I think most of us are already familiar with the basics of Jaycee's story and what this book is about, but I will tell you what the back says anyways:

In the summer of June of 1991, I was a normal kid. I did normal things. I had friensd and a mother that loved me. I was just like you. Until the day my life was stolen.
For eighteen years I was a prisoner. I was an object for someone to use and abuse. For eighteen years I was not allowed to speak my own name. I became a mother and was forced to be a sister. For eighteen years I survived an impossible situation.
On August 26, 2009, I took my name back.
My name is Jaycee Lee Dugard. I don't think of myself as a victim, I simply survived an intolerable situation.
A Stolen Life is my story - in my own words, in my own way, exactly as I remember it.

As you read this book, you immediately feel like you are there in her mind reliving these things. When I first started reading it, I felt a little caught off guard by how young her writing is, and how her chapters seemed to jump from topic to topic. But then I think about it and remember that this is exactly how it was for her. She had such a young mind when she was ripped out of the life she knew that this was the way her brain was working. It made me feel like I was there seeing it.

This book is so eye opening, and so disturbing all at the same time. There were times that I was reading it on my lunch break and literally felt like throwing up because of the some of the things she was going through. But she was SUCH a brave person. She did what she had to do to protect herself, and later on, to protect her children.

Before reading this book, I thought about Jaycee Dugard and couldn't help but ask myself the same questions that I know thousands of people asked when hearing about her story, and it was "why didn't you do something? you were out in the world and you didn't tell anybody or ask for help?" But in reading this story, I understand more.
She was scared. She knew that Phillip and Nancy were not all there. And by the time she was leaving the house with Nancy, she had her girls to worry about. She couldn't risk going to someone at the store and saying "look, I was kidnapped 10 years ago, please call the police" because she couldn't risk losing her kids.
Even when the day finally came that things were coming apart at the seams for the Garridos, it was still so engrained in her to lie and keep up the story that she avoided telling the truth until the very end.

I know this is a long review, but I think it's worth it.

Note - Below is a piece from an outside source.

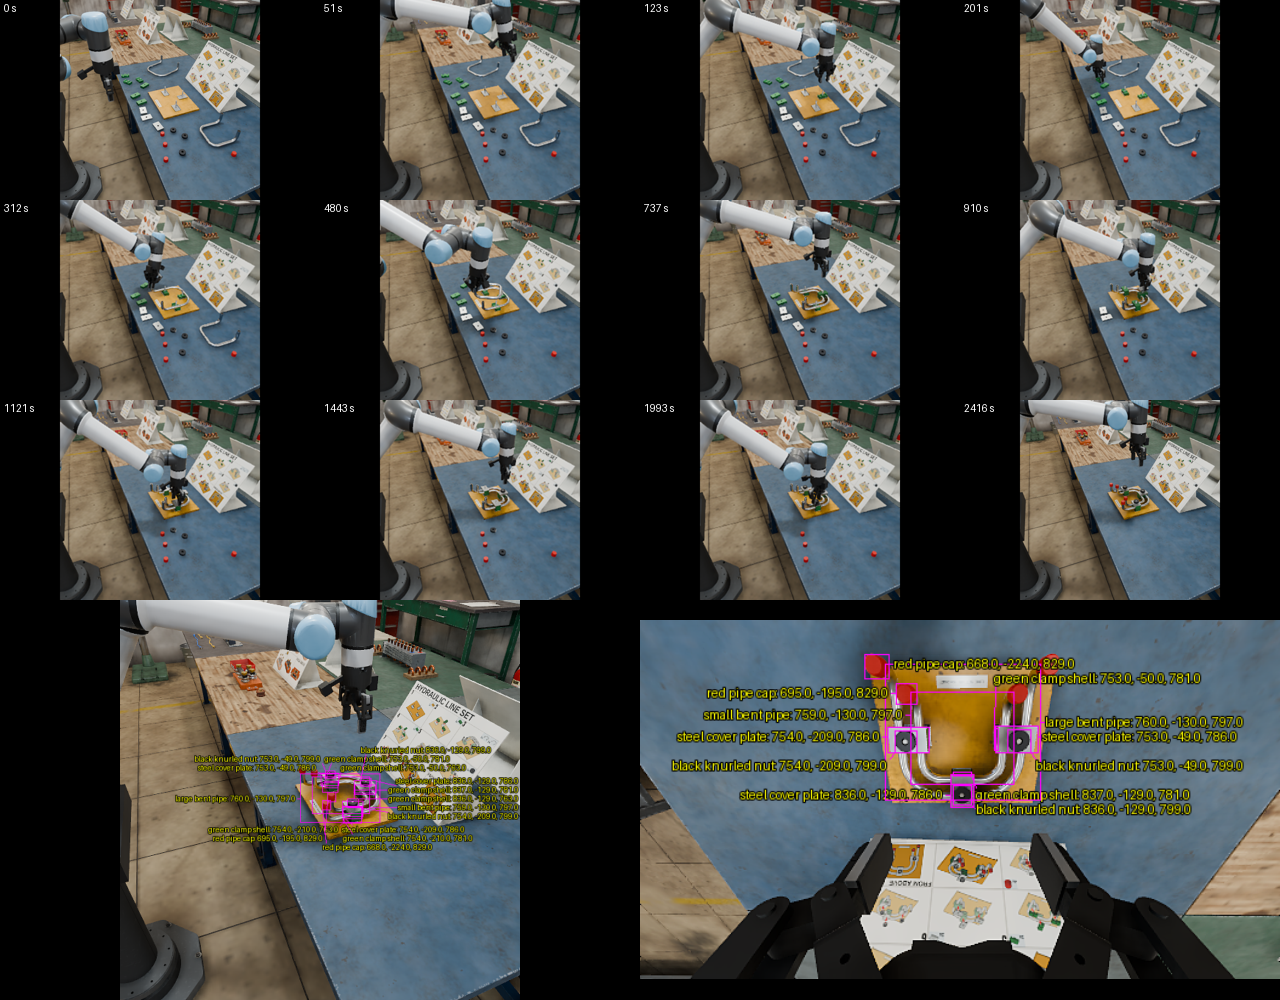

The writing isn't perfect, but she stopped going to school at age 11, so what do you expect? But I think regardless of that fact, it is a great book to read and such a good thing to be aware of.
Out of 5 stars, I'd give it a 4.5

Thanks for bearing with me through this extremely long post, I promise I'll try to stay on top of my book reviews from now on!+




1 comment:

Shoshanah said...

I've been wanting to read A Stolen Life ever since it came out. It's definitely on my list of to-read books!